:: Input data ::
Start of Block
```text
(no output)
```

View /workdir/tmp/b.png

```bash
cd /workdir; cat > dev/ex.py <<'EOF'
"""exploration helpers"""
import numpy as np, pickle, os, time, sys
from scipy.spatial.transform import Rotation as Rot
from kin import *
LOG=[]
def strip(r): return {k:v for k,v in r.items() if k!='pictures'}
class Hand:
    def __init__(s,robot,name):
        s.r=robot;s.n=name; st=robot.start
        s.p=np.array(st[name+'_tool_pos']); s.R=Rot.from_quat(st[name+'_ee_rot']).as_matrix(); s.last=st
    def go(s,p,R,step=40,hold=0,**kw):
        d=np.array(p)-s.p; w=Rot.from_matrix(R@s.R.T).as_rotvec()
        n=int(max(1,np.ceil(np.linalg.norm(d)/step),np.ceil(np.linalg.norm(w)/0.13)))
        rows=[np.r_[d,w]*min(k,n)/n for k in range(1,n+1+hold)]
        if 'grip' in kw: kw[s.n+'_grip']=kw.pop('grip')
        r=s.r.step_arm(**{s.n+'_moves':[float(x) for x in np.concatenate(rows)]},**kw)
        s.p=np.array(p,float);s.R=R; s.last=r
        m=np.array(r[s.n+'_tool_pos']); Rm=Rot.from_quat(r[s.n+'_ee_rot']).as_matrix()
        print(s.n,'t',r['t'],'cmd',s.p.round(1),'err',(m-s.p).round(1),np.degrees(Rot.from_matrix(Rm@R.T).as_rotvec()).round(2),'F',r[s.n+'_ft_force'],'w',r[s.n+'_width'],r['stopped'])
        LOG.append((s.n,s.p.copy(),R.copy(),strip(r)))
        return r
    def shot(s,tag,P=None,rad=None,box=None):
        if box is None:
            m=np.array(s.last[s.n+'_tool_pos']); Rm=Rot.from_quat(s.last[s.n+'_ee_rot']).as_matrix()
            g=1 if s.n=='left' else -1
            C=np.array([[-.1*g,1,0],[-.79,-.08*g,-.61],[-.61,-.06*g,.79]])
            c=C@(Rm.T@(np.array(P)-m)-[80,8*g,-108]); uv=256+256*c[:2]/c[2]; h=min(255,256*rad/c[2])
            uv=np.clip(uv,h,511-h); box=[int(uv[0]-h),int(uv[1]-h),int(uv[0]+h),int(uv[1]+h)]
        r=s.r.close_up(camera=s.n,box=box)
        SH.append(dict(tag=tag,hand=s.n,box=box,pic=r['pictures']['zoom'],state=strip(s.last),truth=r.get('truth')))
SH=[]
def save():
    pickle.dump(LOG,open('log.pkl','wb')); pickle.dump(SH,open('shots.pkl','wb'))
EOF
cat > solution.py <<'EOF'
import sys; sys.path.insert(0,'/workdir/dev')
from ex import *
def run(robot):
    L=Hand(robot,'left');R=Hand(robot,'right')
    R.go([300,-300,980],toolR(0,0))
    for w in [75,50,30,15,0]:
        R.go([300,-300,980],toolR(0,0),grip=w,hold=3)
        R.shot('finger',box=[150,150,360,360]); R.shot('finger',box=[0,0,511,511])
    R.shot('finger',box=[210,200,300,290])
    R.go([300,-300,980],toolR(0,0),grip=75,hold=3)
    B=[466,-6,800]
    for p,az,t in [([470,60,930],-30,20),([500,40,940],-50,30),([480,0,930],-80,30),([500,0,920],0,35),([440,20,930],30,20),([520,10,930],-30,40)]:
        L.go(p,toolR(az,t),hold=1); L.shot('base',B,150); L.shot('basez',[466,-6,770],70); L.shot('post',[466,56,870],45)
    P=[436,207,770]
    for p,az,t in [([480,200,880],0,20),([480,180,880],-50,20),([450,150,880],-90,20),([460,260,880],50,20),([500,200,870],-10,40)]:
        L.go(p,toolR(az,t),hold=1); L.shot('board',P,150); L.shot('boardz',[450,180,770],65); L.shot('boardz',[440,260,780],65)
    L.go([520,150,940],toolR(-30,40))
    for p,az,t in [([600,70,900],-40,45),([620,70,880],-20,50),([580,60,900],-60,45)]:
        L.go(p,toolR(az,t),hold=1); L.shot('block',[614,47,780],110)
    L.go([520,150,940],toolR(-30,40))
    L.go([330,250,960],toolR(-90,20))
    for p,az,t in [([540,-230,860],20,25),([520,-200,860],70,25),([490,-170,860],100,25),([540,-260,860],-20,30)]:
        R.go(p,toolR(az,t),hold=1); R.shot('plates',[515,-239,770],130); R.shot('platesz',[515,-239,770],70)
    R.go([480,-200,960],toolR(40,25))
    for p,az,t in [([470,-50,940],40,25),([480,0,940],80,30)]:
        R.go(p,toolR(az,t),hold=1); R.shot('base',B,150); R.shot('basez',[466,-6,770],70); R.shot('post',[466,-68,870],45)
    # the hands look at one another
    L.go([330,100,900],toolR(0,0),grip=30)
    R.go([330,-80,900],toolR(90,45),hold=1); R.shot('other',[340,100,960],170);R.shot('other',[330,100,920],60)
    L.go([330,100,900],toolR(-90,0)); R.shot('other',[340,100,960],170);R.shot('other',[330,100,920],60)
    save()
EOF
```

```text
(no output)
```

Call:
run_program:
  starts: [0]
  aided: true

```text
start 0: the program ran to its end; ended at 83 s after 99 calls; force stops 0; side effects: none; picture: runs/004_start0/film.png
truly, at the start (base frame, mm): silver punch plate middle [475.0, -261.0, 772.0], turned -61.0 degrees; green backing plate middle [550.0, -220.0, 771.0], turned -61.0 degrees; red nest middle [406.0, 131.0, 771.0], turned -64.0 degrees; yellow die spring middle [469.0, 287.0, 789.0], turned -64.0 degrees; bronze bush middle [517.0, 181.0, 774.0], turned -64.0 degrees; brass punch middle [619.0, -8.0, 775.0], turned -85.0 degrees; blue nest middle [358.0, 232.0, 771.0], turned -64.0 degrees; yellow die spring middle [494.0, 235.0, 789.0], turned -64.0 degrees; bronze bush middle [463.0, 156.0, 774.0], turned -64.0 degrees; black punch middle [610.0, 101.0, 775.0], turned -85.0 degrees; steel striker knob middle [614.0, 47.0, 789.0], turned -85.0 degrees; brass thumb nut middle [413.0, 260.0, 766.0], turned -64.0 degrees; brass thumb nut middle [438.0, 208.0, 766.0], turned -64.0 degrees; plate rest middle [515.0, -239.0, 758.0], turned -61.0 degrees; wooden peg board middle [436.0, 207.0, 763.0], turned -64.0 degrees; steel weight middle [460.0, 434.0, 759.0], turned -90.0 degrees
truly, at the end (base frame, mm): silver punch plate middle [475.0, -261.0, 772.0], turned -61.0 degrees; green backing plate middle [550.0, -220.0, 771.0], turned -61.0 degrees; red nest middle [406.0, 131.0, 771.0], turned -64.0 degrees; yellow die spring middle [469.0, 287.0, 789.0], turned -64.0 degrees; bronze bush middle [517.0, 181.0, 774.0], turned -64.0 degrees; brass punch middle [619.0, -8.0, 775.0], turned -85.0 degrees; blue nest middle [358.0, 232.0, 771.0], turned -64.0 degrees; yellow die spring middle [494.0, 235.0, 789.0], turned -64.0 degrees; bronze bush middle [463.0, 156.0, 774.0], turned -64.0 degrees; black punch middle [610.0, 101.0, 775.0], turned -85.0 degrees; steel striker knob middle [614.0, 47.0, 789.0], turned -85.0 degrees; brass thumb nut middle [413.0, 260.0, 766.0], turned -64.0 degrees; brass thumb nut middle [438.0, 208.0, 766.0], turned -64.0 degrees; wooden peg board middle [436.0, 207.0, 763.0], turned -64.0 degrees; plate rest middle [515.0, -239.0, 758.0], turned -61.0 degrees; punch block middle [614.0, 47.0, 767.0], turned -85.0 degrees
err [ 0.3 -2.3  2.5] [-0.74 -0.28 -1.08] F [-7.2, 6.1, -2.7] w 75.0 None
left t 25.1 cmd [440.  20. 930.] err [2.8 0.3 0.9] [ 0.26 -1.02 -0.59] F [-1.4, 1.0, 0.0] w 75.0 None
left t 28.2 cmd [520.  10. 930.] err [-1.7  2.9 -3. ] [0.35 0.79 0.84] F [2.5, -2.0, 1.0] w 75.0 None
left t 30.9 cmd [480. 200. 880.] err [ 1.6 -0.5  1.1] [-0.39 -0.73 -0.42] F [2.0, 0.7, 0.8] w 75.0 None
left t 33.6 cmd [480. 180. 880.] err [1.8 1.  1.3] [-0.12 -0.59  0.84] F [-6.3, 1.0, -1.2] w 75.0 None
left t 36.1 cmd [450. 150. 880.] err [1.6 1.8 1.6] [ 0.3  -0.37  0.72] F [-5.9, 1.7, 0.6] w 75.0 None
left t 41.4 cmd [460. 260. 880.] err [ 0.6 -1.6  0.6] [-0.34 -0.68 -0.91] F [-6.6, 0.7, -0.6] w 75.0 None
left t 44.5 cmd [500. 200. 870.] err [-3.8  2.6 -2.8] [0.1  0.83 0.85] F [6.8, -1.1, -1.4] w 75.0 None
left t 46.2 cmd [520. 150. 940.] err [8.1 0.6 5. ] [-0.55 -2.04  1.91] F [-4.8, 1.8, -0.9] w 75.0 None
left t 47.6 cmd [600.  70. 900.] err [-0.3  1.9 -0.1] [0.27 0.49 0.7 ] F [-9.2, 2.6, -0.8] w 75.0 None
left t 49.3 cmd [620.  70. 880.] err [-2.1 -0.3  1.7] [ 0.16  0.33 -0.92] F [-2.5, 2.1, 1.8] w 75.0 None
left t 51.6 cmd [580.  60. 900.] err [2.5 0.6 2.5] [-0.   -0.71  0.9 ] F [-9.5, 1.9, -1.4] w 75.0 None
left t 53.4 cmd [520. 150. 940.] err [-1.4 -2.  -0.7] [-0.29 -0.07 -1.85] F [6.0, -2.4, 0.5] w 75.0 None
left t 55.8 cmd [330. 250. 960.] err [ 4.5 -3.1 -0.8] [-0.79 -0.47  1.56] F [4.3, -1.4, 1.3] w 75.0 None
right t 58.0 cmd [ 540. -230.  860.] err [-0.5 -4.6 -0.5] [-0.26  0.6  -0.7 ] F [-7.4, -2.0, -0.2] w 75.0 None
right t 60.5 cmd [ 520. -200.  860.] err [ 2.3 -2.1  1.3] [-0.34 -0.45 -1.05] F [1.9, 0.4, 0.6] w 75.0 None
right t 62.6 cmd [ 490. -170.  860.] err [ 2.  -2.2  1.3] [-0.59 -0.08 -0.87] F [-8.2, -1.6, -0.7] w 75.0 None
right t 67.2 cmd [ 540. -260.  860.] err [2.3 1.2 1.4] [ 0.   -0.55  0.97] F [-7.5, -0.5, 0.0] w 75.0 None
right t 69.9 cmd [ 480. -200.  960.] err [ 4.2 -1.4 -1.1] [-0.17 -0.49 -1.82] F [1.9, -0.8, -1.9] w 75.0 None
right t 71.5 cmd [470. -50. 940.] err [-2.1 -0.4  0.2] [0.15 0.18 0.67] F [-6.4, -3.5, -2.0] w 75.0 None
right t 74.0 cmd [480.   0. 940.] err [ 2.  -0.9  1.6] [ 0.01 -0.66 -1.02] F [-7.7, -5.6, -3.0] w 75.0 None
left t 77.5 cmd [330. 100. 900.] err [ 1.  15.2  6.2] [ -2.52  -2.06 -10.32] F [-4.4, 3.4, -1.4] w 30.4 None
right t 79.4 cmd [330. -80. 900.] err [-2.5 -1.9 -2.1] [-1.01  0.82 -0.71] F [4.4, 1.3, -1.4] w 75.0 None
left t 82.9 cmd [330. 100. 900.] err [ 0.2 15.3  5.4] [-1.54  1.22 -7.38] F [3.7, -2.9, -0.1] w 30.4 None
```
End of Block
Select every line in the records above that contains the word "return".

def strip(r): return {k:v for k,v in r.items() if k!='pictures'}
        return r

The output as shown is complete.